La apertura de mente respecto a la mezcolanza no está tan clara. El estudio refleja que el 63% cree importante la diversidad de género y nacionalidad, pero queda todavía un 37% que no lo ve de esta forma. Son los consejeros no ejecutivos los que le dan más importancia a la variedad, frente a los que mantienen funciones directivas en la gestión.

Otro aspecto en el que fallan es en la incorporación del talento y de nuevas ideas a las reuniones. Solo el 64% se siente satisfecho en este asunto dentro de su empresa y el 63% está contento en la capacidad de innovar y adaptarse a las nuevas situaciones.

Peores son las opiniones respecto a la revisión de la actuación de los miembros (solo el 55% se siente satisfecho) y respecto a la elaboración de un plan de sustitución de los consejeros (el 62% está de acuerdo).

España tampoco destaca entre la separación del presidente y del primer ejecutivo (consejero delegado) en las firmas del Ibex 35. En el 31% de los casos combinan estos dos cargos y solo un 17% son presidentes no ejecutivos. “La tendencia en EE UU y Europa indica que se va hacia una separación, a que el presidente no sea directivo. Pero no siempre es aconsejable que sea así, depende de la compañía y de su momento”, destaca Klecker. “Depende de las circunstancias. Tal vez sea mejor que estén separados cuando haga falta un presidente con un papel más institucional, que se relacione con inversores y grupos de interés. Pero si está en una situación de crisis, mejor una sola persona que tome decisiones rápidas”, opina Calleja.
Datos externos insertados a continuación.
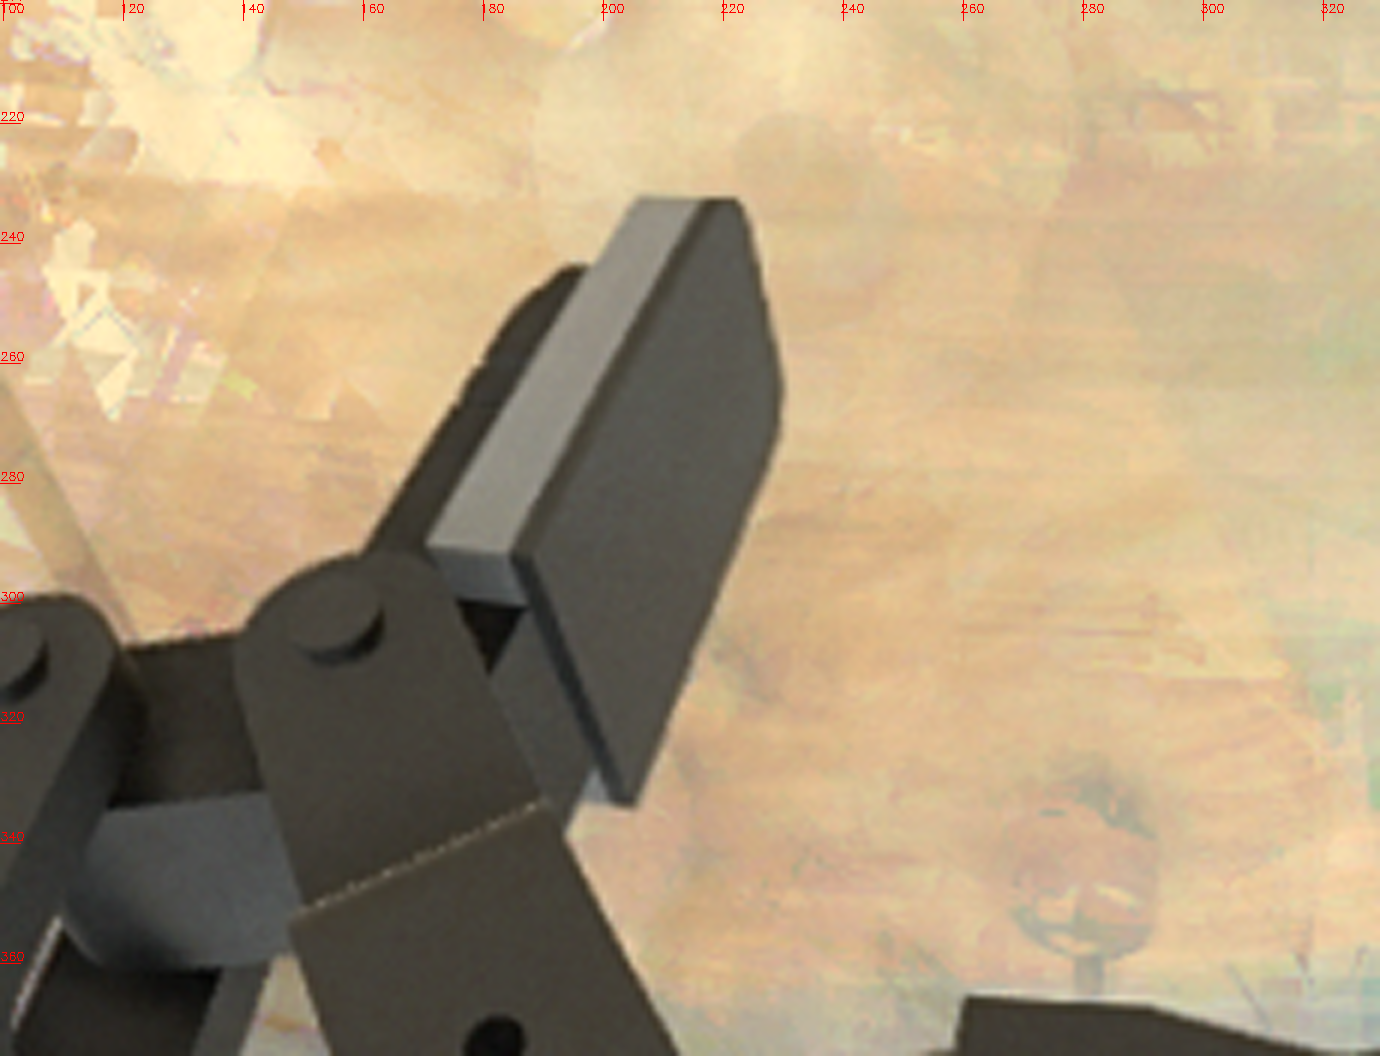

Will Moynahan, socio director de gobernanza de Heidrick & Struggles apunta a que la mejora hacia “un modelo de gobierno más dinámico” se basa en dos aspectos: “En primer lugar, el liderazgo comienza en el nivel del consejo de administración”, más allá del liderazgo de los gestores. “En segundo lugar, la gobernanza es un medio de activación y rendimiento empresarial. En igualdad de condiciones, empresas bien gobernadas sobresalen”. Y continua: “Las mejores empresas no esperan a ser gobernadas. Establecen las mejores prácticas con un liderazgo ágil y sensible que se adapte rápidamente a las circunstancias cambiantes de los negocios”.

Para el profesor de IESE, muchos de los consejos confunden el cumplimiento, lo que les requiere la ley, con su desempeño. “No solo basta con lo que les obligue la CNMV”. Además, apunta a que los consejeros no tienen un buen conocimiento del negocio. “El consejo debe pensar en el futuro, en la estrategia y en debates éticos más que técnicos. Y en España no se hace bien”.

Ninguna evaluación

Sorprendentemente, el estudio recoge que el 16% de los consejos de administración de las cotizadas no pasan ninguna evaluación y un 6% lo hace cada más de tres años. El 33% no usa los servicios de consultores externos para realizar este tipo de exámenes de su actuación. Y solo el 68% de los consultados se muestra satisfecho con el proceso de valoración.

Klecker explica que firmas como la suya, PwC, realizan evaluaciones externas a los consejos de administración basados en más de un centenar de variables. Destaca también que el perfil del consejero ha ido cambiando, de una persona de confianza del presidente hacia profesionales con habilidades concretas en lo comercial, finanzas o recursos humanos. De hecho, subraya en que estos órganos se han hecho “más permeables” a los grupos de interés (stakeholders) con los que se relaciona la compañía. “En este caso tiene mucha importancia la figura del consejero independiente, que sea sensible a la sostenibilidad y a incorporar ciertos valores”.